Cuando escribe en 1931 el tango "Luna de suburbio", con música de su hermana Irma ("Luna de la modistilla / amiga vieja de los payadores"), Tuñón ya es un habitante de la ciudad anclada en la noche del bajo fondo. En El violín del diablo, François Villón gira entre cortes y quebradas, mientras la miseria levanta el castillo de naipes del conventillo. Luego, la ciudad le enseña su rostro sin maquillaje y a la luz de la madrugada le quema los ojos cuando: "se abre el alba en el cielo, como una lechería".
Bronca del que le cambiaron el escenario y el trago, porque Puente Alsina "bebe caña fuerte". Desde ese libro, Buenos Aires se desdobla interminablemente en una secuencia de postales con bullicio de mercados, boliches, organitos, guitarras, malevos y tranvías. De Carriego, a quien define como "el cantor de la tristeza del arrabal, del drama de los ofendidos", prefiere su obra póstuma La canción del barrio.

Homenaje
Raro privilegio tuvo el poeta: publicar en una editorial que llevó el nombre de uno de sus libros, La Rosa blindada. Pero antes, la admiración de sus contemporáneos, Neruda, Alberti, Lorca, Guillén, León Felipe, y después la admiración de las nuevas promociones de poetas argentinos que lo convirtieron en un referente obligado. A la citada editorial, hay que sumar homenajes, revistas, grupos y antologías de poetas que se nombran con los títulos de Tuñón.

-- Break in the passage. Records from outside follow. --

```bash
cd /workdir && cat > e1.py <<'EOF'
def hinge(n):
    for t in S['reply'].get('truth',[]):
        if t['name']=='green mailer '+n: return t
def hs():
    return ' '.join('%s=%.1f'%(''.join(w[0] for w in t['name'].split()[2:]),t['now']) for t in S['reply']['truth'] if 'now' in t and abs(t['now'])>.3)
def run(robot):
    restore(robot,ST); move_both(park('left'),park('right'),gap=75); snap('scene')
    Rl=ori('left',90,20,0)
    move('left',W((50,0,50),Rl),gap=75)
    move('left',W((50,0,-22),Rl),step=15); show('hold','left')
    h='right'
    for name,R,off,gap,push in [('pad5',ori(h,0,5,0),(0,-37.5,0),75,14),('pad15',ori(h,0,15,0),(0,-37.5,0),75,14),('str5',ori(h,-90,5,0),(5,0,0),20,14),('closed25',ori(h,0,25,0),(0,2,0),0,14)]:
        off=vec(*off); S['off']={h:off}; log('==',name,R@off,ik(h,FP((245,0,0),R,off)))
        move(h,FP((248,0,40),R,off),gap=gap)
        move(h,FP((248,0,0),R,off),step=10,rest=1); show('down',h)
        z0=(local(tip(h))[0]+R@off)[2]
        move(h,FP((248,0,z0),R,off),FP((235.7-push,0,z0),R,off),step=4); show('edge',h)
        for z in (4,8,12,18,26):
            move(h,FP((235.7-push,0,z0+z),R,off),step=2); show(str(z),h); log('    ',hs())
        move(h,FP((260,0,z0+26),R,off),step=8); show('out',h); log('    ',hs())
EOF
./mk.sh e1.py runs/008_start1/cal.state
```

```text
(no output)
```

Su influencia es indiscutible en una franja de la poesía hispanoamericana que, entre muchos nombres, incluye a Miguel Hernández, Efraín Huerta y Juan Gelman. El español le dedica el soneto de "Raúl, si el cielo azul se constelara / sobre sus cinco cielos de raúles"; para Gelman, Tuñón "vivió su propia vida como una aventura abierta a la belleza humana de la poesía y a la poesía de la belleza humana"; mientras que el mexicano deja constancia del impacto que le produjo leer textos de Tuñón difundidos en las revistas Noroeste de España y en la publicación de Neruda, Caballo verde para la poesía. El interés de Huerta, una de las principales voces del México contemporáneo, se volvió a partir de allí –dice— "constante y activo".[12]
Por su parte, el francés Robert Desnos le dedica también un sentido poema: "Es a la vida adonde vamos… Y yo no daría un sólo minuto / de nuestras vidas / por un siglo".
Los poemas son los grandes viajeros de este tiempo, establecen constelaciones de diálogos y surgen, libres, donde se les antoja. Como cuando en España, escuchando entonar a un coro estrofas de su poema "La Libertaria", Tuñón escuchó sorprendido decir que se trataba de un tema "anónimo". Y sonrió con todo el cuerpo, con alegría, con orgullo, por él, por la canción, por sus amigos, por el misterio, por todo lo que no entra en una caja.